Virginia Thornley, M.D., Neurologist, Epileptologist
March 20, 2018
Post-traumatic stress disorder is the silent disorder that could be affecting the co-worker who sits one cubicle over from you. When one hears of post-traumatic stress disorder, one thinks of traumatizing incidents such as war, abuse or some other devastating event but can occur even in situations such as car accidents or a spouse of many decades suddenly leaving. It is the quiet disorder that if you do not expound on it, nobody really knows about it. Because of the stigma surrounding psychological disorders, often times, help is not sought in a timely manner.
It is often characterized by nightmares waking someone up in the middle of the night or sudden flashbacks when placed in a situation similar to the traumatic event. Management includes working with a psychiatrist using conventional medications and a psychologist using behavioral therapy. It is not uncommon for a patient to have to go through many different anti-depressants or anxiolytics before one finds the correct drug and titration. But sometimes even the best medications fail to treat someone with Post-traumatic stress disorder adequately. Psychotherapy may be helpful in some patients depending on the patient. In others, there is less benefit and some dislike the thought of reliving the experience in order to learn coping mechanisms.

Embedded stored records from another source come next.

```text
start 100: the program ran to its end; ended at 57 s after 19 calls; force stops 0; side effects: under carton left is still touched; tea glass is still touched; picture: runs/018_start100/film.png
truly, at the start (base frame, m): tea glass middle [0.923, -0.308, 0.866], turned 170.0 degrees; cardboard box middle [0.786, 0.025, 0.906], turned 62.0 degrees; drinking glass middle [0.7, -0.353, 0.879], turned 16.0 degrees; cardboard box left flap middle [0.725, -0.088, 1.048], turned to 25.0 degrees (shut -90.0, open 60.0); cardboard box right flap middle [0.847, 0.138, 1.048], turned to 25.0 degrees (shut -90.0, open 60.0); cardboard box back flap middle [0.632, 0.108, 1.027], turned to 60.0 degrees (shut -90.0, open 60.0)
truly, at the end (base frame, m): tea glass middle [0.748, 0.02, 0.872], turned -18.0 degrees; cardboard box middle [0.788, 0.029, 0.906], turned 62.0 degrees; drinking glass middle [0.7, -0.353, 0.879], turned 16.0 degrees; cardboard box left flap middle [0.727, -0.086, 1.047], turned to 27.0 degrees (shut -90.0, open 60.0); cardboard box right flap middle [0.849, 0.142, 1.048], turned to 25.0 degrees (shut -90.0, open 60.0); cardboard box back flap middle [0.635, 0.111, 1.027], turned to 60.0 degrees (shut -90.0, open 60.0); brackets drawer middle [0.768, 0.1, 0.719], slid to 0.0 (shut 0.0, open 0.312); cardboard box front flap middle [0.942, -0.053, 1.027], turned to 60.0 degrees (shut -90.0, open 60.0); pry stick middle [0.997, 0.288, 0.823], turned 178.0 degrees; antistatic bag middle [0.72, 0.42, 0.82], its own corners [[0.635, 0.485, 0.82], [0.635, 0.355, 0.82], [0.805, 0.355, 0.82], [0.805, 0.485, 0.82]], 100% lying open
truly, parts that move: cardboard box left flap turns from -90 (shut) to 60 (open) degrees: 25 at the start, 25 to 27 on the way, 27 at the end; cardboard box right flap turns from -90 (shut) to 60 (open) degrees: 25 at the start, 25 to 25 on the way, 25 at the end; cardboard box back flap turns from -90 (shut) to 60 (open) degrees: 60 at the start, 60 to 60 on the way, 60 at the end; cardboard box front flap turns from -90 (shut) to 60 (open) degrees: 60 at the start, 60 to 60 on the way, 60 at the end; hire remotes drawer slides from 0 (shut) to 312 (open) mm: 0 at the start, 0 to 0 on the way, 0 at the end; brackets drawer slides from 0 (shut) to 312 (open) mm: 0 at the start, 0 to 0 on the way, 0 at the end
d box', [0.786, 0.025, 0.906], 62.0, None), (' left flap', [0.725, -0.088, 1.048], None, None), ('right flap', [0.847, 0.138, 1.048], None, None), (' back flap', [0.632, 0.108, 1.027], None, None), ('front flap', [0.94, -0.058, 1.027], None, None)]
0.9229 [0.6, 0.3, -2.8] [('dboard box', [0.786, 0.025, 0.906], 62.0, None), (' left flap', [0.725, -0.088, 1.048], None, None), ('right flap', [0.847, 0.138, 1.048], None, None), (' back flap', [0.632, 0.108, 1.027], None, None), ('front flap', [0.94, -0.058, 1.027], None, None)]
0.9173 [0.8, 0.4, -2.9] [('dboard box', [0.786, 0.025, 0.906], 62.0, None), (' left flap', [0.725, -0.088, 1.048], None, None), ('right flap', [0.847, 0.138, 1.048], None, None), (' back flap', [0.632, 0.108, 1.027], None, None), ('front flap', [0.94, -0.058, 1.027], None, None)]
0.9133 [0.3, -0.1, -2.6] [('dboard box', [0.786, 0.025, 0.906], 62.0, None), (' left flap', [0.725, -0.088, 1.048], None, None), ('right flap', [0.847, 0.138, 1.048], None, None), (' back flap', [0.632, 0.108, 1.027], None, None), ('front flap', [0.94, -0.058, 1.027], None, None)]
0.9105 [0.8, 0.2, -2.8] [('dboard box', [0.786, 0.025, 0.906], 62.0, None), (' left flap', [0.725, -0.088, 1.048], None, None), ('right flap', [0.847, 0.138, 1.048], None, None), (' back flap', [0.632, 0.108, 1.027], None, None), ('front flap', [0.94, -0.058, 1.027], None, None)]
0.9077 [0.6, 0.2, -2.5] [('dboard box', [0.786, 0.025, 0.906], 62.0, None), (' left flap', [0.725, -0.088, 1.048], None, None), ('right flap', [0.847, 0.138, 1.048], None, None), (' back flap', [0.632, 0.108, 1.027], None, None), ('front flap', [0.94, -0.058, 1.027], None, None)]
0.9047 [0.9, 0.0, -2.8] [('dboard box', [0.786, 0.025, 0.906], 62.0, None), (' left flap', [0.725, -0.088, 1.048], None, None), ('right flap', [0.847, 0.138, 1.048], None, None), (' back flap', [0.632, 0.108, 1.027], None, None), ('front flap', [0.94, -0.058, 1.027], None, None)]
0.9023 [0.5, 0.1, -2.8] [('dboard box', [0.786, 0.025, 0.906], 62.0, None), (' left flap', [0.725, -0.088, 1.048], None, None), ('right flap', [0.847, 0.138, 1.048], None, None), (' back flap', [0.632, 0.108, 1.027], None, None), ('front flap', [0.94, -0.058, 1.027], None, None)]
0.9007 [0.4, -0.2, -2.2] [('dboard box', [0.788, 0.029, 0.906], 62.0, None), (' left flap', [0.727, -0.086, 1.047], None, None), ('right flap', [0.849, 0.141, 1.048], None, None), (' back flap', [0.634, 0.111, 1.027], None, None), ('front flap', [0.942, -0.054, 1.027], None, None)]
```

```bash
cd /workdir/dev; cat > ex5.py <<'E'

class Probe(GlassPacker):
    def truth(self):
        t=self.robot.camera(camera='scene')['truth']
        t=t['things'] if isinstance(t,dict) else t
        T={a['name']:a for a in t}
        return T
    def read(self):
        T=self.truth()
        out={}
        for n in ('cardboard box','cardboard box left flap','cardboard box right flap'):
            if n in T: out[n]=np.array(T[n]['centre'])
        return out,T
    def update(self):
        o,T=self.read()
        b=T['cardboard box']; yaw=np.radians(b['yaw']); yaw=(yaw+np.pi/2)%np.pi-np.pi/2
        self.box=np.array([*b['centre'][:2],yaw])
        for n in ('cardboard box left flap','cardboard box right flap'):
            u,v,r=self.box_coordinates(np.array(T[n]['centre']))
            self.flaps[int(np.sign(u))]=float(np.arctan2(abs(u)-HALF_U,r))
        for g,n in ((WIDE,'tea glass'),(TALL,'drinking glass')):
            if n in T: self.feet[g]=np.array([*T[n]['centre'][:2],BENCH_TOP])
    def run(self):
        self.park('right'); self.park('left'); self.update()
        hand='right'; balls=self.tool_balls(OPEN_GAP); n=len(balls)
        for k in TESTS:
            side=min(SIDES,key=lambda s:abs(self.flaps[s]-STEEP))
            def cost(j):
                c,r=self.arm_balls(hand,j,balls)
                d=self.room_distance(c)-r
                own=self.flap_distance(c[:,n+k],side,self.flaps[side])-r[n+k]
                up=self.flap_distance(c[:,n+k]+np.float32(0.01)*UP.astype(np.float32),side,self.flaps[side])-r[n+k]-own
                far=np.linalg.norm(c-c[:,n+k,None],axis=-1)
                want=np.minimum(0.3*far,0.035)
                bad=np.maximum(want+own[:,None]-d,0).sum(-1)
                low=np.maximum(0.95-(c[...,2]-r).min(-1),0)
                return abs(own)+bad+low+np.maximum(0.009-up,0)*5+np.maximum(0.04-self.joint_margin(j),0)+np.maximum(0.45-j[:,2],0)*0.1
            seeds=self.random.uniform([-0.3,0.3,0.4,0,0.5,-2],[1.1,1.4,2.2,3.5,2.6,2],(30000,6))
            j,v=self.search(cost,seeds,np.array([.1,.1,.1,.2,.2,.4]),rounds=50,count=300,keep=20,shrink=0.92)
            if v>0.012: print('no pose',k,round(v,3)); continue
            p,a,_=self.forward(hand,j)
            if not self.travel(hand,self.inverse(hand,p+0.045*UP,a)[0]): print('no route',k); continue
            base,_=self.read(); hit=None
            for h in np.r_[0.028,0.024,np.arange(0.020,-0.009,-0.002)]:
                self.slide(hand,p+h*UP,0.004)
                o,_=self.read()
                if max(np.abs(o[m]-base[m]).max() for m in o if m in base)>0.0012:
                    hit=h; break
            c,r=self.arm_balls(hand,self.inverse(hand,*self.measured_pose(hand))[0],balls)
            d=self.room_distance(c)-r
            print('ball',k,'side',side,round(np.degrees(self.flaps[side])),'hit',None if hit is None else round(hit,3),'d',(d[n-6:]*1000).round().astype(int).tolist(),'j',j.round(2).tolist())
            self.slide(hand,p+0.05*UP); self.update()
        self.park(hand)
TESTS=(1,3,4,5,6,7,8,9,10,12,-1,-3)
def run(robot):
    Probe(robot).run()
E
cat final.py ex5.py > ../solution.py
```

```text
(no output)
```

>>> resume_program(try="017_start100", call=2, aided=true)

Alternatives include non-pharmacologic measures including relaxation techniques such as doing yoga, Tai Chi or meditation. Exercise can often boost the mood and doing enjoyable activities may help alleviate symptoms without the addition of pharmacologic agents. Doing something one enjoys or taking joy in the simple activities in life such as writing poetry, art therapy, taking up a sport may help alleviate some of the stress. Great tips can be found on Psychiatrist, Dr. Welby’s site found here: https://drmelissawelby.com/exercise-depression-get-started-want-stay-bed/
More and more patients are turning towards alternative measures, finding that conventional medications are not always optimal. Cannabidiol works through the endocannabinoid pathway and modulates its effect through the CB1 receptor which is predominantly found in the nervous system. The CB2 receptor is found mostly in the immune system. In some studies, it was found that cannabidiol may help reduce fearful memory if taken in the conditioning phase so that rather than reacting to the stimulus with fear, the stimulus is then associated with a different reaction and may help mitigate the symptoms of post-traumatic stress disorder through this mechanism (1). In another study, it was found to influence synaptic dendrites and may contribute towards learned memory in the hippocampus.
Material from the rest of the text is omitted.